Snowflake bestätigt Datenlecks im Zusammenhang mit gestohlenen Anmeldeinformationen, die wichtige Kunden betreffen

Die Cloud-Datenplattform Snowflake hat bestätigt, dass sie eine Reihe schwerwiegender Datenlecks bei ihren Kunden untersucht. Die Angriffe werden auf eine gezielte Bedrohungskampagne mit gestohlenen Anmeldedaten zurückgeführt. In einer gemeinsamen Erklärung mit den Cybersicherheitsfirmen CrowdStrike und Mandiant stellte das Unternehmen klar, dass die Vorfälle nicht durch eine Schwachstelle in der eigenen Kernplattform verursacht wurden, sondern durch Angreifer, die gestohlene Anmeldedaten von Kundensystemen nutzten.

Die groß angelegte Kampagne hat Berichten zufolge eine beträchtliche Anzahl von Snowflake-Kunden betroffen.
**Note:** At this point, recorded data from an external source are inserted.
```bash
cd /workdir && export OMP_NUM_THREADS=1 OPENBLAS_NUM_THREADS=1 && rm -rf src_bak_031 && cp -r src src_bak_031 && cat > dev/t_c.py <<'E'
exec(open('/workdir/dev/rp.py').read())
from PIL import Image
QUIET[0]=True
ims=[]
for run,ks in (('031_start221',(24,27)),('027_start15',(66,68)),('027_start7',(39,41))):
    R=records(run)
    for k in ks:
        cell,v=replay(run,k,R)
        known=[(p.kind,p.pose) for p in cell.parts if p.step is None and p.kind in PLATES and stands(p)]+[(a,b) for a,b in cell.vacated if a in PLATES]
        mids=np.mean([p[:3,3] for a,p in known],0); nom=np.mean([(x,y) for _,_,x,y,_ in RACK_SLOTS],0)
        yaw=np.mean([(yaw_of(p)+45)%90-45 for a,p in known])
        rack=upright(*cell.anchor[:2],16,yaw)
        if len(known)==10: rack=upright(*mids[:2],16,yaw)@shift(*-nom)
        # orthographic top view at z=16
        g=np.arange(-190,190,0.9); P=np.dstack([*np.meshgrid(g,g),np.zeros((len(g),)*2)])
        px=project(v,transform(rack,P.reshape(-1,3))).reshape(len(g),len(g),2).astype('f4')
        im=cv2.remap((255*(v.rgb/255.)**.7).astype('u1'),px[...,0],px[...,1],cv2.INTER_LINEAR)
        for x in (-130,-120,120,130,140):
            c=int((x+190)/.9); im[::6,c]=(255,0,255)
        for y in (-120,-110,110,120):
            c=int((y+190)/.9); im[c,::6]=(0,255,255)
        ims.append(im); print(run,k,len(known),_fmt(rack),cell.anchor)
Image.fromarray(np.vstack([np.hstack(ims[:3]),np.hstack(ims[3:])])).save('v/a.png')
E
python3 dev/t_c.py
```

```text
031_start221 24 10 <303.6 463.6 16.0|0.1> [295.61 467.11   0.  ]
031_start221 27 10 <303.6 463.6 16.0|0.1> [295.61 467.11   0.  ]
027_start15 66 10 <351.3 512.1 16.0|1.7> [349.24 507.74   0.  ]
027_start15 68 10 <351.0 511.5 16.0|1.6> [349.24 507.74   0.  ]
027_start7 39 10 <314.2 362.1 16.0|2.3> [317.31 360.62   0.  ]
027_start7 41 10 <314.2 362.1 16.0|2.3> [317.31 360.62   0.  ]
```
Prominente Opfer wie Ticketmaster und die Santander Bank bestätigten bereits entsprechende Datenkompromittierungen. Der Untersuchung zufolge nutzte der Angreifer Anmeldeinformationen, die er über verschiedene Infostealer-Malware-Varianten erlangt hatte, und zielte auf Benutzerkonten ab, die nicht durch Multi-Faktor-Authentifizierung (MFA) geschützt waren.

Snowflake gab an, rund 165 potenziell betroffene Kunden identifiziert und benachrichtigt zu haben. Das Unternehmen arbeitet nun aktiv mit den Betroffenen zusammen, um deren Konten zu sichern, und fordert alle seine Kunden dringend auf, umgehend MFA zu implementieren und ihre Sicherheitsprotokolle zu überprüfen. Der Vorfall unterstreicht eine kritische Schwachstelle in der Cloud-Lieferkette: Selbst wenn die zentrale Plattform sicher ist, hängt die Sicherheit des gesamten Ökosystems vom Verhalten jedes einzelnen Kunden ab.

Der Datendiebstahl ist eindringliche Mahnung für die anhaltende Bedrohung durch den Diebstahl von Zugangsdaten und die zentrale Bedeutung eines robusten Identitäts- und Zugriffsmanagements. Da Unternehmen zunehmend sensible Daten in Cloud-Umgebungen migrieren, unterstreicht dieser Vorfall die gemeinsame Verantwortung von Anbietern und Kunden für den Schutz der digitalen Grenzen.